Prof Wilson’s theory also factors in the subject that the student is studying (not all universities offer all subjects, and some are most are strong in certain subjects and weak in others), and their attainment at school (i.e. they might really want to study Maths at Oxford, and be at a school very near by, but if they get a D in Maths at A-Level, they aren’t going to be able to do that.)
Universities also come in two types – “recruiting”, where there are more places than students genuinely intending studying there, and “selective”, where there are more prospective students than places. One interesting effect of the recent economic downturn is the massive increase in people applying for university in 2009-10 – UCL saw a 12% increase for undergraduate courses, for example. This has had the effect of making more universities selective.

In order to consider two types in the same model, it was necessary to develop what is known as a “partially constrained” SIM. The details are for a future article, but, put simply, an iterative approach, assigning students to a university and then reassigning the weakest for over-capacity universities, is taken.

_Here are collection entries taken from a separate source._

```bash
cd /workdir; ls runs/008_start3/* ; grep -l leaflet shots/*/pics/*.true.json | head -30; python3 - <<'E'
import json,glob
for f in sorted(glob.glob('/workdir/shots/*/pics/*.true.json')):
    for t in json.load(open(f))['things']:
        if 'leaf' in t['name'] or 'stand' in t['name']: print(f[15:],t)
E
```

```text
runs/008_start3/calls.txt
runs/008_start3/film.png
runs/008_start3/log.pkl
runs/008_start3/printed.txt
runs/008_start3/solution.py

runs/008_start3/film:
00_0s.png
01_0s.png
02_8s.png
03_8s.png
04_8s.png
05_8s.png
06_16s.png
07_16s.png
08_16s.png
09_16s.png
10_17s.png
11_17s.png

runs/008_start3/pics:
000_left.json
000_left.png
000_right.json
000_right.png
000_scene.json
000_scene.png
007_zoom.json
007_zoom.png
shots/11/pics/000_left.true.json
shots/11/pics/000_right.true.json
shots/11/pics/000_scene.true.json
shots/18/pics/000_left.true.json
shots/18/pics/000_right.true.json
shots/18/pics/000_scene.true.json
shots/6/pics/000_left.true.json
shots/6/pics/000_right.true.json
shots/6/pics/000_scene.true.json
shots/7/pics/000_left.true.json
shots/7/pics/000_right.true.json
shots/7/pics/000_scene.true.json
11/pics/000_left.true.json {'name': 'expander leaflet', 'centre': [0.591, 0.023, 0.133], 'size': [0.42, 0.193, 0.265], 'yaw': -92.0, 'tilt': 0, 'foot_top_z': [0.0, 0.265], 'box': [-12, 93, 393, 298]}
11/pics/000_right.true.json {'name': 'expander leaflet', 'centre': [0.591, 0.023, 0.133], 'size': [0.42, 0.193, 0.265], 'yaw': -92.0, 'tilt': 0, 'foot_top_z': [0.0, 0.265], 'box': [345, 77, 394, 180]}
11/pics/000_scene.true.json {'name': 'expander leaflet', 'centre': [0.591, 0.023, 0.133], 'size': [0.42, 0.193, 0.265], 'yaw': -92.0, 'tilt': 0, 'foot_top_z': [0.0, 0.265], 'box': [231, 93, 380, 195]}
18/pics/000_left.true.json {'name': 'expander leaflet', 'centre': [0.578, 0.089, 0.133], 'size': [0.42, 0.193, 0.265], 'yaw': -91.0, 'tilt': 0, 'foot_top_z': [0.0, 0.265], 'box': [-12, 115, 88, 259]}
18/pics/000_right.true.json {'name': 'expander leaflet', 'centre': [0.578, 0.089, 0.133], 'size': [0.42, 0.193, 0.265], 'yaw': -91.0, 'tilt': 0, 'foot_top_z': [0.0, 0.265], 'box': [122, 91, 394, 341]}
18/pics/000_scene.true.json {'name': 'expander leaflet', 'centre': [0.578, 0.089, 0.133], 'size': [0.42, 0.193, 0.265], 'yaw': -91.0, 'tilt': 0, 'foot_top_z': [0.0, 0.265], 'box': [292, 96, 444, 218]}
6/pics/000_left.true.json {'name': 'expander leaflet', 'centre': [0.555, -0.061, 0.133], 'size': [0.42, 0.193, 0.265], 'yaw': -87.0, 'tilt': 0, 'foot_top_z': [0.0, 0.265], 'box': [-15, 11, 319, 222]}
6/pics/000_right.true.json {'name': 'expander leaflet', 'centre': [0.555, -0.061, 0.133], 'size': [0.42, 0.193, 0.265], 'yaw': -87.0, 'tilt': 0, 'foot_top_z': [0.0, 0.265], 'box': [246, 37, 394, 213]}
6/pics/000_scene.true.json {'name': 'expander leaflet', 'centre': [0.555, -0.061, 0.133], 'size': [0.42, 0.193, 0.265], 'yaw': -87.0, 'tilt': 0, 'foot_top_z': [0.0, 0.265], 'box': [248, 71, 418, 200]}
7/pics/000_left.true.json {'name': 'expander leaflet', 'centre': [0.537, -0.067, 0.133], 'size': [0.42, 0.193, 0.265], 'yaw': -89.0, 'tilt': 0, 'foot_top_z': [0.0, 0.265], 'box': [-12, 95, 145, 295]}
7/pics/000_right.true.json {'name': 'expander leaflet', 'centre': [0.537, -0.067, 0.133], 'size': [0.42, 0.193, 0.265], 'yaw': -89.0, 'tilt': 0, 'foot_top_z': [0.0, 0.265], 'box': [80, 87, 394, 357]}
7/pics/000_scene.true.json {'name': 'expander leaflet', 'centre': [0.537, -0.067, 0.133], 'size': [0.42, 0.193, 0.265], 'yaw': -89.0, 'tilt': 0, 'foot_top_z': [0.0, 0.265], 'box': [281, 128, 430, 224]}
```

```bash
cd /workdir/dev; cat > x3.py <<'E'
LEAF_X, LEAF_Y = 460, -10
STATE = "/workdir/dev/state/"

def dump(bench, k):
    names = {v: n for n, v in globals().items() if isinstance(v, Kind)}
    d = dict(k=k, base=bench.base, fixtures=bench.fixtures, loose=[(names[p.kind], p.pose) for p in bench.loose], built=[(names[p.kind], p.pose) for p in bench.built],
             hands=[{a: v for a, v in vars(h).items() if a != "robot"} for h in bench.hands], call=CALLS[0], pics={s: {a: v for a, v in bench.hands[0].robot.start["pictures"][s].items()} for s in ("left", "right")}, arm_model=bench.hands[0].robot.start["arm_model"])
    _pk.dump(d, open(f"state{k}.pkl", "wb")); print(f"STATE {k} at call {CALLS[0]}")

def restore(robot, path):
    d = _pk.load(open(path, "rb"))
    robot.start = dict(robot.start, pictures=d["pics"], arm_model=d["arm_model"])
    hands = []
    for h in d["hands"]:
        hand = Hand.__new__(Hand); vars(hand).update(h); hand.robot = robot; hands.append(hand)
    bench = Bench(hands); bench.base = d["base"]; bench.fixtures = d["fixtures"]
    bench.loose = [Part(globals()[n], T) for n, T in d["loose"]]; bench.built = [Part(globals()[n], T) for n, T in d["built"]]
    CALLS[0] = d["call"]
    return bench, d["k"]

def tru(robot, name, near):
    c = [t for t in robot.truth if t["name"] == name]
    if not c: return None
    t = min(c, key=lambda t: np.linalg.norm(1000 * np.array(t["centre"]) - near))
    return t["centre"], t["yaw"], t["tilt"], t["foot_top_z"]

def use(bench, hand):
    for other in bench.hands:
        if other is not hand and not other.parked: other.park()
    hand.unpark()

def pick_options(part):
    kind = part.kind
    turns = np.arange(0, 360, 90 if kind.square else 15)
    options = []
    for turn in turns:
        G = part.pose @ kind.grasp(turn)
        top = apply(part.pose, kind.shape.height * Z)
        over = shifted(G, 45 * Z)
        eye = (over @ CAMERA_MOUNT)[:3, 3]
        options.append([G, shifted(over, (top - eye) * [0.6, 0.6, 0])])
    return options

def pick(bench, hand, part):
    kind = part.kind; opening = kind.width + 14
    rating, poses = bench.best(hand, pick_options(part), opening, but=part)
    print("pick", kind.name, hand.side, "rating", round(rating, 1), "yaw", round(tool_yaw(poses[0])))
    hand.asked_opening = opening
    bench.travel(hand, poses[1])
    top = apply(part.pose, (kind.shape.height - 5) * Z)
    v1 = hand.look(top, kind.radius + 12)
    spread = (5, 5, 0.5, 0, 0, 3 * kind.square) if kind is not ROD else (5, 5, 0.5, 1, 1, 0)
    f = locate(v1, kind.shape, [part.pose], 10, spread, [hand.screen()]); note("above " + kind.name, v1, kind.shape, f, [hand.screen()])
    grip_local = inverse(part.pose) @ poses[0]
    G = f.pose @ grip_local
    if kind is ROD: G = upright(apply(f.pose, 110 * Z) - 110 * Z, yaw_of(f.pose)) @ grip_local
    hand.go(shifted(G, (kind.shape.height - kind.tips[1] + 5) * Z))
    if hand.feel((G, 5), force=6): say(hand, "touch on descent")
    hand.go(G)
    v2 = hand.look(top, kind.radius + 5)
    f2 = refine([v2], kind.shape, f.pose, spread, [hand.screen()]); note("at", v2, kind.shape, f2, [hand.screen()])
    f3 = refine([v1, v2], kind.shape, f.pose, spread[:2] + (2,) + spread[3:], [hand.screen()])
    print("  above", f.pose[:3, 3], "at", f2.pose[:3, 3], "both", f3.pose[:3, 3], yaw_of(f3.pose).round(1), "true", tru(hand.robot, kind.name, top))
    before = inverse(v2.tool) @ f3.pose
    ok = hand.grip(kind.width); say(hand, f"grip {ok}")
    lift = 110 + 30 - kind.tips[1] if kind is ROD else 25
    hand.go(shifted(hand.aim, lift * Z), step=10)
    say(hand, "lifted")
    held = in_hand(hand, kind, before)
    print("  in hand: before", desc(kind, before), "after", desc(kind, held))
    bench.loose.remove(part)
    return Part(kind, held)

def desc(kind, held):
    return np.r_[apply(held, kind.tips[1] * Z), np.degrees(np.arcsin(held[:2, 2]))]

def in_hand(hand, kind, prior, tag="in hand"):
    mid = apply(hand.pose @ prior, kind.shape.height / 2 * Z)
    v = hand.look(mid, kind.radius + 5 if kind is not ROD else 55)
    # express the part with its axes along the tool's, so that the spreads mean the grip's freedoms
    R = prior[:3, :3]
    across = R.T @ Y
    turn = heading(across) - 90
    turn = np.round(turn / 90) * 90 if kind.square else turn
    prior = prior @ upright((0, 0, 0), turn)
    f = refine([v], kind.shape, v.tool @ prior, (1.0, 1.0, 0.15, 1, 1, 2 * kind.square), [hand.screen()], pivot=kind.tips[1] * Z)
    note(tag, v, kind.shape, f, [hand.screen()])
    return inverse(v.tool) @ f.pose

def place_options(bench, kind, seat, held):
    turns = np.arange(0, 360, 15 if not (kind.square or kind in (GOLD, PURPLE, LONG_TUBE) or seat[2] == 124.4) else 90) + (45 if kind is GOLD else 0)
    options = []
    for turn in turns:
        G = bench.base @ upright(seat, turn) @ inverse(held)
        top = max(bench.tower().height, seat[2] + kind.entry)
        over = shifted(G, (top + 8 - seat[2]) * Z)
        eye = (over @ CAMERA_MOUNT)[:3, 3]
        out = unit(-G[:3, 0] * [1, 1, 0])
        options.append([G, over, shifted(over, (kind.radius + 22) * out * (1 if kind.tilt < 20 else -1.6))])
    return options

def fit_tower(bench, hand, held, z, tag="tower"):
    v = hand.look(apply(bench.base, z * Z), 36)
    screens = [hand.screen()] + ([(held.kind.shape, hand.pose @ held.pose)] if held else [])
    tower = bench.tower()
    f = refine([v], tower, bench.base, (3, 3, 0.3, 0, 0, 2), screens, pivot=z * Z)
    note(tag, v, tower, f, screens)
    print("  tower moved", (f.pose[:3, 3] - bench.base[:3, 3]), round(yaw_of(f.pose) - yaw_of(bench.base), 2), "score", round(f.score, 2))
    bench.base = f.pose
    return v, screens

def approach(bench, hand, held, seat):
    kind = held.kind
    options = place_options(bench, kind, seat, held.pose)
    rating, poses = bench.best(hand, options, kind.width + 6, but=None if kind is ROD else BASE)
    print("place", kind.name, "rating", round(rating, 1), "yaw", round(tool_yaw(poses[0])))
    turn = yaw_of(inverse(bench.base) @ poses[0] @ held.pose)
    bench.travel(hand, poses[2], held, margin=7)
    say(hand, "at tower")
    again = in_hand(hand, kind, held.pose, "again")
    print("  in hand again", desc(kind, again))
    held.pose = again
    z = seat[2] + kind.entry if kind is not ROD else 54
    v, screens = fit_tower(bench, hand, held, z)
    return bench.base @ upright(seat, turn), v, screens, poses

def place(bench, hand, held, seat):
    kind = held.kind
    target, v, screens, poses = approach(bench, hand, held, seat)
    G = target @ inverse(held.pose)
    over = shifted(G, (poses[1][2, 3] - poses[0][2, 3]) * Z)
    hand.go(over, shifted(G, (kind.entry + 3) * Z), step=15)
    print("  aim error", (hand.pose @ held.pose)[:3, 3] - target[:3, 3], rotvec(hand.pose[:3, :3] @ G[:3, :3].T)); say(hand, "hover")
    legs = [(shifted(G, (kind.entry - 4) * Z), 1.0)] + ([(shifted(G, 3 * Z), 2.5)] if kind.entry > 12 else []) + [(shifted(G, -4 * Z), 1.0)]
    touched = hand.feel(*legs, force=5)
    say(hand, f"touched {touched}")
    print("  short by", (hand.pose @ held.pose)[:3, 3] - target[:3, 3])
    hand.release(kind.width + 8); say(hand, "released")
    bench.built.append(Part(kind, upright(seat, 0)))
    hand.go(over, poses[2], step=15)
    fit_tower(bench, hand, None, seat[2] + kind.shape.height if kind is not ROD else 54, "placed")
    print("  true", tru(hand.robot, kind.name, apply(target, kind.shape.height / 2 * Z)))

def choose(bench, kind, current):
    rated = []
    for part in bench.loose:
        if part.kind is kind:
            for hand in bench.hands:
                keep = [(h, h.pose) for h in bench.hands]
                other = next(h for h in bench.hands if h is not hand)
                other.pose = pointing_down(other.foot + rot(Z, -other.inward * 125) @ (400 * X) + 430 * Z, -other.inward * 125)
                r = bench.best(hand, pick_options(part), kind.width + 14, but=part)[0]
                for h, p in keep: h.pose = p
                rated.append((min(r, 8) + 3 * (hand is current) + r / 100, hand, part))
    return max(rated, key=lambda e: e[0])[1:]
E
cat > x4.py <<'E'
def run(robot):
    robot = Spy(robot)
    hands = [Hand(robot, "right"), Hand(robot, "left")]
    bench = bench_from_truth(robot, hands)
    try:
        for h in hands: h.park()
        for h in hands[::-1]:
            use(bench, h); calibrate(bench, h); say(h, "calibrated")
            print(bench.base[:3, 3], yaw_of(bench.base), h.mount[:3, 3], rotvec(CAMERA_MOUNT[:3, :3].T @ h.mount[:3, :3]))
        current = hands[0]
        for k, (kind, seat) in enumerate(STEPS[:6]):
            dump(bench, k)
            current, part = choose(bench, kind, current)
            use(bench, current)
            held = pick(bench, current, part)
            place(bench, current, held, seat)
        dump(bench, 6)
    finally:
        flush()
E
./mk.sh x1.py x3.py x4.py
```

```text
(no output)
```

I built a GUI in Java – it’s the language I’m most comfortable with for “proper” programming – to quickly visualise the results and compare them with real-life flows. Here’s a bit of it:

simpredicted

This shows the perhaps not very surprising prediction that BIRM7s (multi-cultural school students living in Birmingham) are pretty likely to also go to university in Birmingham (AST = Aston, BCU = Birmingham City University, BIR = University of Birmingham), rather than elsewhere in the country.

When compared with the actual flows:
simactual
…the model under-predicts the flow to Birmingham City University, possibly because BCU’s desirability amongst this demographic group is mis-calibrated. Further-education students are also not present in the predicted model, but are included in the actual flows, so the two are not, as presented, normalised.

The model needs to be developed further before it can be presented formally. In particular, attainment is almost certainly a necessary component.